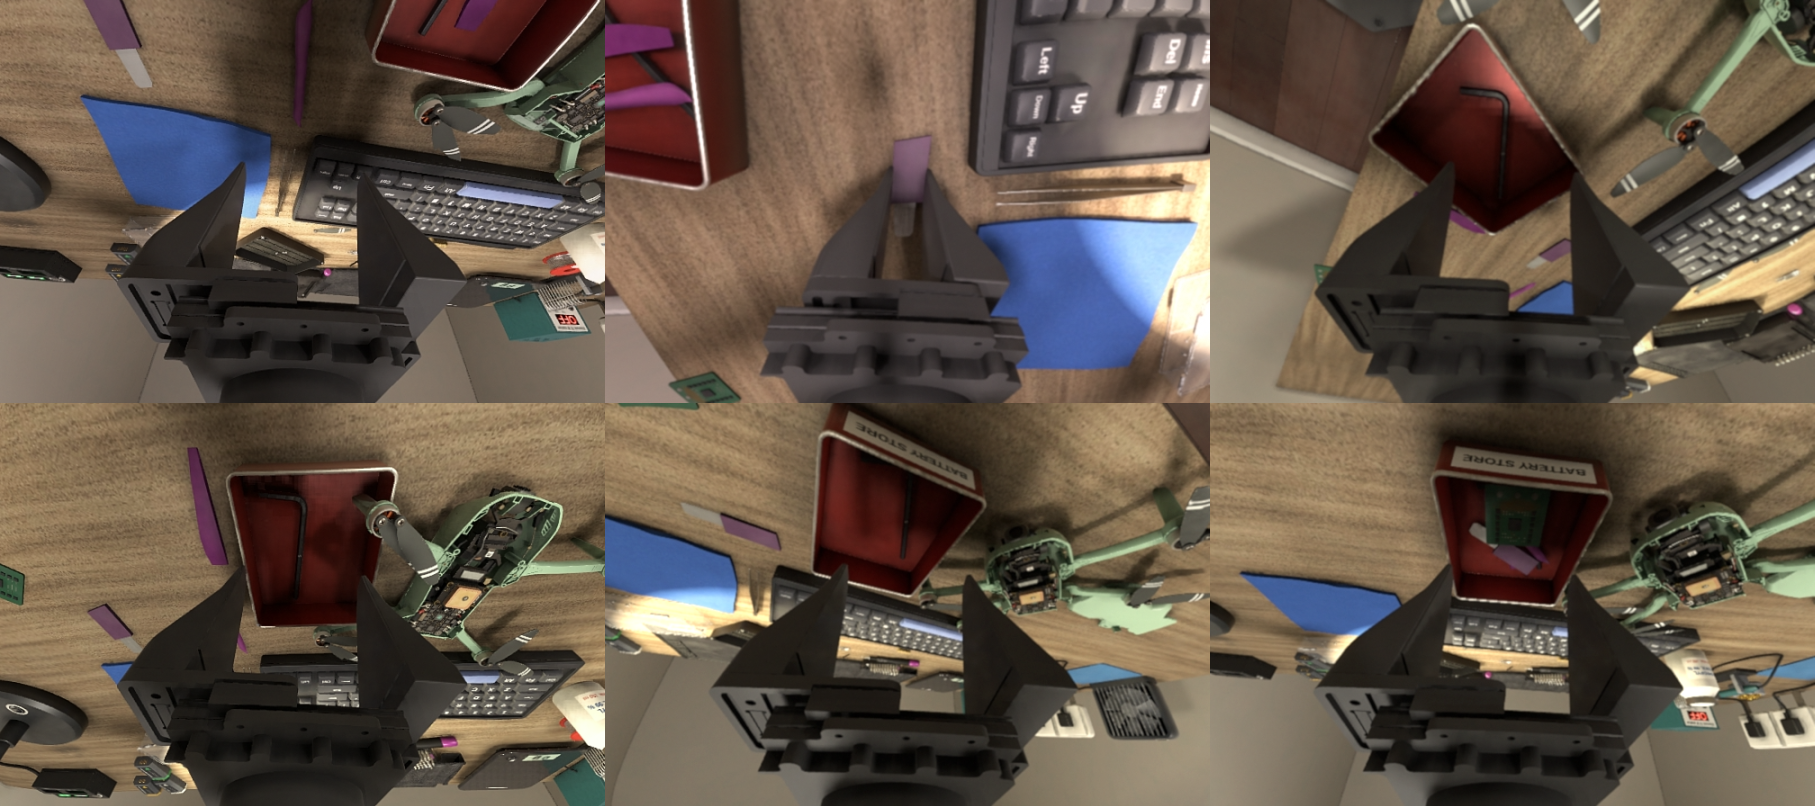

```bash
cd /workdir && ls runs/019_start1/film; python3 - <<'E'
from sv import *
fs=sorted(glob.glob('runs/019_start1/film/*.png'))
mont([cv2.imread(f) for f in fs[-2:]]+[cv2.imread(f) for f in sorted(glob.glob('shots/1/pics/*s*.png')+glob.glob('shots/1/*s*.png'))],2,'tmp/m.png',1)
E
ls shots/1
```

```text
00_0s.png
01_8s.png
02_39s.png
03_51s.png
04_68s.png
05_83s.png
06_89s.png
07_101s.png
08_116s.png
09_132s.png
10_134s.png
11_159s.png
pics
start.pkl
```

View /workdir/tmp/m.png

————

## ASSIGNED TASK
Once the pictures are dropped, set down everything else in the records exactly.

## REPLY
```bash
cd /workdir && ls runs/019_start1/film; python3 - <<'E'
from sv import *
fs=sorted(glob.glob('runs/019_start1/film/*.png'))
mont([cv2.imread(f) for f in fs[-2:]]+[cv2.imread(f) for f in sorted(glob.glob('shots/1/pics/*s*.png')+glob.glob('shots/1/*s*.png'))],2,'tmp/m.png',1)
E
ls shots/1
```

```text
00_0s.png
01_8s.png
02_39s.png
03_51s.png
04_68s.png
05_83s.png
06_89s.png
07_101s.png
08_116s.png
09_132s.png
10_134s.png
11_159s.png
pics
start.pkl
```

View /workdir/tmp/m.png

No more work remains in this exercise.